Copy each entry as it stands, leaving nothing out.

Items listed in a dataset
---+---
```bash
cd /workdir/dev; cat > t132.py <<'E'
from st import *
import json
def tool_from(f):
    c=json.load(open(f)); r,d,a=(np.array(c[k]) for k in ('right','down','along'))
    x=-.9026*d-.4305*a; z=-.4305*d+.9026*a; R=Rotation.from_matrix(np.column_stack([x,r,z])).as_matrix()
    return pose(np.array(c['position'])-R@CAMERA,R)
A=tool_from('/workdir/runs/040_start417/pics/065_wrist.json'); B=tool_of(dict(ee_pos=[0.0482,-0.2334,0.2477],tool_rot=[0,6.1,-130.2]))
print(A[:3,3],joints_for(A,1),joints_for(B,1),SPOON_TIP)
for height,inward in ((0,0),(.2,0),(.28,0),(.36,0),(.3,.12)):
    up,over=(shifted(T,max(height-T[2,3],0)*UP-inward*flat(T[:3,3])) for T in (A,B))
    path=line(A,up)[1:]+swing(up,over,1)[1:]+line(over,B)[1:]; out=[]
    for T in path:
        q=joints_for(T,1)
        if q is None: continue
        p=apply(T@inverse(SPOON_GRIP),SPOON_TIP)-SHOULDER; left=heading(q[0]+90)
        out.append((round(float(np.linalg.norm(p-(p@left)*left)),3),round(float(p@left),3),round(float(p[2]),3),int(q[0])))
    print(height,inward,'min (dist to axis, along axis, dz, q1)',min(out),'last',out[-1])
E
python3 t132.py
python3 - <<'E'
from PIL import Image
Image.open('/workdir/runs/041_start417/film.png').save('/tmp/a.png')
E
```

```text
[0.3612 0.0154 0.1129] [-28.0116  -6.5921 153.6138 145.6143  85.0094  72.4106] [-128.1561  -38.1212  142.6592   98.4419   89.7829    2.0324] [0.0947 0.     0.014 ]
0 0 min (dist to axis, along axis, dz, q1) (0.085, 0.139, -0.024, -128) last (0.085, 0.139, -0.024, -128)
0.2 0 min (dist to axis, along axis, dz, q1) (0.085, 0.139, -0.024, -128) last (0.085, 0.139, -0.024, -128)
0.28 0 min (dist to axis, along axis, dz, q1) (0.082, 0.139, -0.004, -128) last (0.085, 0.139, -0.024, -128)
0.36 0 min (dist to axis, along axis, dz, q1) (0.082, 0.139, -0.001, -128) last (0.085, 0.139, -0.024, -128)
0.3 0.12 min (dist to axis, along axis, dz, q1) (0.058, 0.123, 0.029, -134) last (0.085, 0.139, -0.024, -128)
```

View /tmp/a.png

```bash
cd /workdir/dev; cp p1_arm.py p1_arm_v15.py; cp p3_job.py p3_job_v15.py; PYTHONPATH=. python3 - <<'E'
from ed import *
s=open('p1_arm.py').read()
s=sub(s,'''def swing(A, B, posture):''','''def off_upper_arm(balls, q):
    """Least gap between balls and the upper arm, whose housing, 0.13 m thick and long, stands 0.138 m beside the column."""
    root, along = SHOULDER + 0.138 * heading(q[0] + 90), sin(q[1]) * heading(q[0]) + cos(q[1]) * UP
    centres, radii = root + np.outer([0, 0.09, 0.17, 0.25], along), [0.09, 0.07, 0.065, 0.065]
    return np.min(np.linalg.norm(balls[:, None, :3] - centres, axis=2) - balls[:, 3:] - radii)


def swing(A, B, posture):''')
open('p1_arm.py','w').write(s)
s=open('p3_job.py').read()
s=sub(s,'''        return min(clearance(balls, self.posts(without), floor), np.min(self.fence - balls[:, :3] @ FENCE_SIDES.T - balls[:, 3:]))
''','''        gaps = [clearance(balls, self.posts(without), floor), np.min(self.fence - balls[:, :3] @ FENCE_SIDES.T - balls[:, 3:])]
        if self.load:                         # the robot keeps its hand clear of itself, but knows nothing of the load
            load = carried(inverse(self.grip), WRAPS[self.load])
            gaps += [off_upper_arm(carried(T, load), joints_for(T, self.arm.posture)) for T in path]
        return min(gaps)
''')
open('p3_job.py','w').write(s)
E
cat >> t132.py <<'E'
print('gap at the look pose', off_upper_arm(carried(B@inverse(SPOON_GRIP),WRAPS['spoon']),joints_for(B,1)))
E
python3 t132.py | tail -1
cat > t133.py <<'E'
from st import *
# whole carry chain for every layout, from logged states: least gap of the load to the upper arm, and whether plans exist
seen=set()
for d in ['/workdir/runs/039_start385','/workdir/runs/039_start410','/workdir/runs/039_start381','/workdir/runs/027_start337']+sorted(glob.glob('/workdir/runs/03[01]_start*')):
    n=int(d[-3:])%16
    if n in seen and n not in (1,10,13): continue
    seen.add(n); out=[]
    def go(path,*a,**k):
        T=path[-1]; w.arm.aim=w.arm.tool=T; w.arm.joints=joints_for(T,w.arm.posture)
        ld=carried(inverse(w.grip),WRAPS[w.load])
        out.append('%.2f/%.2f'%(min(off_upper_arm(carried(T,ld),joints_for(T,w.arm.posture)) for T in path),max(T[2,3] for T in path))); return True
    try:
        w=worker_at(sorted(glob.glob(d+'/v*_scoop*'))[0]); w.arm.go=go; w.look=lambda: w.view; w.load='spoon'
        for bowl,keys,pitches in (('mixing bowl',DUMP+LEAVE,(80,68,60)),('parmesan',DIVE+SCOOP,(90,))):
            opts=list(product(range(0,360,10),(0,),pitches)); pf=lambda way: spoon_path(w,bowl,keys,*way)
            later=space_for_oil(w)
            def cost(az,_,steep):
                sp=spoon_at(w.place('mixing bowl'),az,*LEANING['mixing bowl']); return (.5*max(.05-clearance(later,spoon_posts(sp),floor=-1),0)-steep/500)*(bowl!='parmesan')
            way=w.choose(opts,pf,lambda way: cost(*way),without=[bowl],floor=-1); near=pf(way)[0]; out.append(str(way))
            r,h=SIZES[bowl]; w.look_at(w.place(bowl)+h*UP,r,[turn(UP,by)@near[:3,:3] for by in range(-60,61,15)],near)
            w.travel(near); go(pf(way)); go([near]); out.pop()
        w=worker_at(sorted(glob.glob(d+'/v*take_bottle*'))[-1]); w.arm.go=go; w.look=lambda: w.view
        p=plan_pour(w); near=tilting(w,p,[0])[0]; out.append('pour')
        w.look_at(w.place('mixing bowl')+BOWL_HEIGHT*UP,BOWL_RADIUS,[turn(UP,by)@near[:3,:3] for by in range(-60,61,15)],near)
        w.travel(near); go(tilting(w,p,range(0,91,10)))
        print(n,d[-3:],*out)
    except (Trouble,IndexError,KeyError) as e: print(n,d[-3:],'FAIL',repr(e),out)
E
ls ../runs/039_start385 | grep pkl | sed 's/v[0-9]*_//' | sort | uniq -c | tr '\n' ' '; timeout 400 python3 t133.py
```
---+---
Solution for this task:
```bash
cd /workdir/dev; cat > t132.py <<'E'
from st import *
import json
def tool_from(f):
    c=json.load(open(f)); r,d,a=(np.array(c[k]) for k in ('right','down','along'))
    x=-.9026*d-.4305*a; z=-.4305*d+.9026*a; R=Rotation.from_matrix(np.column_stack([x,r,z])).as_matrix()
    return pose(np.array(c['position'])-R@CAMERA,R)
A=tool_from('/workdir/runs/040_start417/pics/065_wrist.json'); B=tool_of(dict(ee_pos=[0.0482,-0.2334,0.2477],tool_rot=[0,6.1,-130.2]))
print(A[:3,3],joints_for(A,1),joints_for(B,1),SPOON_TIP)
for height,inward in ((0,0),(.2,0),(.28,0),(.36,0),(.3,.12)):
    up,over=(shifted(T,max(height-T[2,3],0)*UP-inward*flat(T[:3,3])) for T in (A,B))
    path=line(A,up)[1:]+swing(up,over,1)[1:]+line(over,B)[1:]; out=[]
    for T in path:
        q=joints_for(T,1)
        if q is None: continue
        p=apply(T@inverse(SPOON_GRIP),SPOON_TIP)-SHOULDER; left=heading(q[0]+90)
        out.append((round(float(np.linalg.norm(p-(p@left)*left)),3),round(float(p@left),3),round(float(p[2]),3),int(q[0])))
    print(height,inward,'min (dist to axis, along axis, dz, q1)',min(out),'last',out[-1])
E
python3 t132.py
python3 - <<'E'
from PIL import Image
Image.open('/workdir/runs/041_start417/film.png').save('/tmp/a.png')
E
```

```text
[0.3612 0.0154 0.1129] [-28.0116  -6.5921 153.6138 145.6143  85.0094  72.4106] [-128.1561  -38.1212  142.6592   98.4419   89.7829    2.0324] [0.0947 0.     0.014 ]
0 0 min (dist to axis, along axis, dz, q1) (0.085, 0.139, -0.024, -128) last (0.085, 0.139, -0.024, -128)
0.2 0 min (dist to axis, along axis, dz, q1) (0.085, 0.139, -0.024, -128) last (0.085, 0.139, -0.024, -128)
0.28 0 min (dist to axis, along axis, dz, q1) (0.082, 0.139, -0.004, -128) last (0.085, 0.139, -0.024, -128)
0.36 0 min (dist to axis, along axis, dz, q1) (0.082, 0.139, -0.001, -128) last (0.085, 0.139, -0.024, -128)
0.3 0.12 min (dist to axis, along axis, dz, q1) (0.058, 0.123, 0.029, -134) last (0.085, 0.139, -0.024, -128)
```

View /tmp/a.png

```bash
cd /workdir/dev; cp p1_arm.py p1_arm_v15.py; cp p3_job.py p3_job_v15.py; PYTHONPATH=. python3 - <<'E'
from ed import *
s=open('p1_arm.py').read()
s=sub(s,'''def swing(A, B, posture):''','''def off_upper_arm(balls, q):
    """Least gap between balls and the upper arm, whose housing, 0.13 m thick and long, stands 0.138 m beside the column."""
    root, along = SHOULDER + 0.138 * heading(q[0] + 90), sin(q[1]) * heading(q[0]) + cos(q[1]) * UP
    centres, radii = root + np.outer([0, 0.09, 0.17, 0.25], along), [0.09, 0.07, 0.065, 0.065]
    return np.min(np.linalg.norm(balls[:, None, :3] - centres, axis=2) - balls[:, 3:] - radii)


def swing(A, B, posture):''')
open('p1_arm.py','w').write(s)
s=open('p3_job.py').read()
s=sub(s,'''        return min(clearance(balls, self.posts(without), floor), np.min(self.fence - balls[:, :3] @ FENCE_SIDES.T - balls[:, 3:]))
''','''        gaps = [clearance(balls, self.posts(without), floor), np.min(self.fence - balls[:, :3] @ FENCE_SIDES.T - balls[:, 3:])]
        if self.load:                         # the robot keeps its hand clear of itself, but knows nothing of the load
            load = carried(inverse(self.grip), WRAPS[self.load])
            gaps += [off_upper_arm(carried(T, load), joints_for(T, self.arm.posture)) for T in path]
        return min(gaps)
''')
open('p3_job.py','w').write(s)
E
cat >> t132.py <<'E'
print('gap at the look pose', off_upper_arm(carried(B@inverse(SPOON_GRIP),WRAPS['spoon']),joints_for(B,1)))
E
python3 t132.py | tail -1
cat > t133.py <<'E'
from st import *
# whole carry chain for every layout, from logged states: least gap of the load to the upper arm, and whether plans exist
seen=set()
for d in ['/workdir/runs/039_start385','/workdir/runs/039_start410','/workdir/runs/039_start381','/workdir/runs/027_start337']+sorted(glob.glob('/workdir/runs/03[01]_start*')):
    n=int(d[-3:])%16
    if n in seen and n not in (1,10,13): continue
    seen.add(n); out=[]
    def go(path,*a,**k):
        T=path[-1]; w.arm.aim=w.arm.tool=T; w.arm.joints=joints_for(T,w.arm.posture)
        ld=carried(inverse(w.grip),WRAPS[w.load])
        out.append('%.2f/%.2f'%(min(off_upper_arm(carried(T,ld),joints_for(T,w.arm.posture)) for T in path),max(T[2,3] for T in path))); return True
    try:
        w=worker_at(sorted(glob.glob(d+'/v*_scoop*'))[0]); w.arm.go=go; w.look=lambda: w.view; w.load='spoon'
        for bowl,keys,pitches in (('mixing bowl',DUMP+LEAVE,(80,68,60)),('parmesan',DIVE+SCOOP,(90,))):
            opts=list(product(range(0,360,10),(0,),pitches)); pf=lambda way: spoon_path(w,bowl,keys,*way)
            later=space_for_oil(w)
            def cost(az,_,steep):
                sp=spoon_at(w.place('mixing bowl'),az,*LEANING['mixing bowl']); return (.5*max(.05-clearance(later,spoon_posts(sp),floor=-1),0)-steep/500)*(bowl!='parmesan')
            way=w.choose(opts,pf,lambda way: cost(*way),without=[bowl],floor=-1); near=pf(way)[0]; out.append(str(way))
            r,h=SIZES[bowl]; w.look_at(w.place(bowl)+h*UP,r,[turn(UP,by)@near[:3,:3] for by in range(-60,61,15)],near)
            w.travel(near); go(pf(way)); go([near]); out.pop()
        w=worker_at(sorted(glob.glob(d+'/v*take_bottle*'))[-1]); w.arm.go=go; w.look=lambda: w.view
        p=plan_pour(w); near=tilting(w,p,[0])[0]; out.append('pour')
        w.look_at(w.place('mixing bowl')+BOWL_HEIGHT*UP,BOWL_RADIUS,[turn(UP,by)@near[:3,:3] for by in range(-60,61,15)],near)
        w.travel(near); go(tilting(w,p,range(0,91,10)))
        print(n,d[-3:],*out)
    except (Trouble,IndexError,KeyError) as e: print(n,d[-3:],'FAIL',repr(e),out)
E
ls ../runs/039_start385 | grep pkl | sed 's/v[0-9]*_//' | sort | uniq -c | tr '\n' ' '; timeout 400 python3 t133.py
```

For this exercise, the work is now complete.